Echantillons du sol : un échantillon du sol composite a été pris après la préparation du terrain (avant l’application d’amendement). 9 sonde de 0-10Cm,10-20Cm,20-30Cm ont été effectuées suivant la diagonale et transférer au laboratoire de l’UEA pour les Analyses physiques comme le texture à l’aide de la méthode à l’hydromètre. Mais aussi il avait des mesures qu’on a effectués sur : le nombre des plantes levés, la hauteur des plantes, les diamètres au collet, le teneur à chlorophylle et, indice de récolte

La hauteur des plantes a été mesurée à l’aide d’un mètre ruban à partir du collet jusqu’au sommet de la plus grande feuille déployée. Deux mesure ont été effectuées soit le 26avril et le jour de la floraison. Ces mesures ont permis le calcul de la moyenne.

Le diamètre au collet a été mesuré à l’aide d’un pied à coulisse au niveau du collet des plants.

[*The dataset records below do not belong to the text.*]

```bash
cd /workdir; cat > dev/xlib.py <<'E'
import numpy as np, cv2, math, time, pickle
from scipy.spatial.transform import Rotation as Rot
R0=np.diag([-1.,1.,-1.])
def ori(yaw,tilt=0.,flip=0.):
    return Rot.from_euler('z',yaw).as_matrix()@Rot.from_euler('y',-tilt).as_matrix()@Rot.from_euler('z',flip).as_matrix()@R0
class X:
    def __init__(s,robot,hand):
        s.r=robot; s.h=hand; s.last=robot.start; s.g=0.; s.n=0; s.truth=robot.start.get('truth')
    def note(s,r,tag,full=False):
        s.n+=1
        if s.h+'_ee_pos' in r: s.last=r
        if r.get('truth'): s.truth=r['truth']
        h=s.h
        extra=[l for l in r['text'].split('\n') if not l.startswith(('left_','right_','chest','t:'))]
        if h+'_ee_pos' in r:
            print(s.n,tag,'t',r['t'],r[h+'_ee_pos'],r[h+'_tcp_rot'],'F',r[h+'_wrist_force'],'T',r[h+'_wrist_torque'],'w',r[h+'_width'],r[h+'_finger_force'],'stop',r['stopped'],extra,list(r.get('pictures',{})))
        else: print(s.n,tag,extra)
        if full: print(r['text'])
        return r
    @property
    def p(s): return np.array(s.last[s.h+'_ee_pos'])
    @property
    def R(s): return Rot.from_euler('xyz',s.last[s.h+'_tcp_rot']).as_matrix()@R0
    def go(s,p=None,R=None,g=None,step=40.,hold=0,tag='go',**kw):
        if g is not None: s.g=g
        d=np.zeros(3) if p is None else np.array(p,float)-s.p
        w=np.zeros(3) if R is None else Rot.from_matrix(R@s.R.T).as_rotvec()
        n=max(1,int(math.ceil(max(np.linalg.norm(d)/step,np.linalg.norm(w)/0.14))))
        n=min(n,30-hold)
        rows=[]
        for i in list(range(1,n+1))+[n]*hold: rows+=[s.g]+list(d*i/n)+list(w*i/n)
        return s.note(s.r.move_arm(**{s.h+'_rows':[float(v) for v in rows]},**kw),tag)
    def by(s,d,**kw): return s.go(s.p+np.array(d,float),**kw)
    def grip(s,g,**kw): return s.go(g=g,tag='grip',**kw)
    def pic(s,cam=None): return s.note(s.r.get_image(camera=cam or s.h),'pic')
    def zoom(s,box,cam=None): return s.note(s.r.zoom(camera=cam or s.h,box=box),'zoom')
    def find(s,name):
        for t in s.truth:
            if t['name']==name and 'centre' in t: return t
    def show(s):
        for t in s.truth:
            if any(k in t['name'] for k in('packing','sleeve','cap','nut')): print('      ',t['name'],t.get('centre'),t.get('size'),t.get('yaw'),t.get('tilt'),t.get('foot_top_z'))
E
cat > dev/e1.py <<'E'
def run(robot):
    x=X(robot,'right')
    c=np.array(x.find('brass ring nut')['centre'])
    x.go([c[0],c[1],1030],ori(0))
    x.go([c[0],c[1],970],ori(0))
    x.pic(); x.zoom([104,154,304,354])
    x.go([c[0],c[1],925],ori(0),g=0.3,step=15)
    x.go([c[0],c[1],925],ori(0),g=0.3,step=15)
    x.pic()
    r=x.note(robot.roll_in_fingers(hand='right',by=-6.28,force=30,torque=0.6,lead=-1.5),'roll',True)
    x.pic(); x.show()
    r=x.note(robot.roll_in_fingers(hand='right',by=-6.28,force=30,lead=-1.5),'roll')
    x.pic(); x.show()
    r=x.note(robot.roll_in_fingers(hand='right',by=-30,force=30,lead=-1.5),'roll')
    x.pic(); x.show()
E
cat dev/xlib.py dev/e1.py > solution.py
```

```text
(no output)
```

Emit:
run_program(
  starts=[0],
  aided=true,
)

Le teneur à chlorophylle a été mesuré à l’aide  d’un chlorophilomètre  au niveau des feuilles.

Les composantes de rendement considéré pour la culture du maïs est :

  • Nombre d’épis par plants : comptage manuel
  • Nombre de lignes par épis : comptage manuel
  • Nombre de gains par ligne : comptage manuel
  • Nombre de gains par épis : comptage manuel
  • Poids de 100grains : à l’aide d’une balance à précision, nous avions évalué le poids de 100 graines (ce dernier compté manuellement).
  • Rendement parcellaires par ha
  • Indice du rachis= poids de graine/poids de rachis.
  • Indice du récolte = pois totale de plants/poids d’épis

II.4. Analyse statistique

Les données ont été encodées à l’aide du logiciel Excel, analysées par le logiciel  Statistix. L’analyse de la variance a été faite pour vérifier l’influence de différentes techniques sur les paramètres mis en étude. En plus, les régressions linéaires multiples ont été utilisées pour tester l’interaction de différents facteurs. Le seuil de signification est celui de 5%. Avant toute analyse.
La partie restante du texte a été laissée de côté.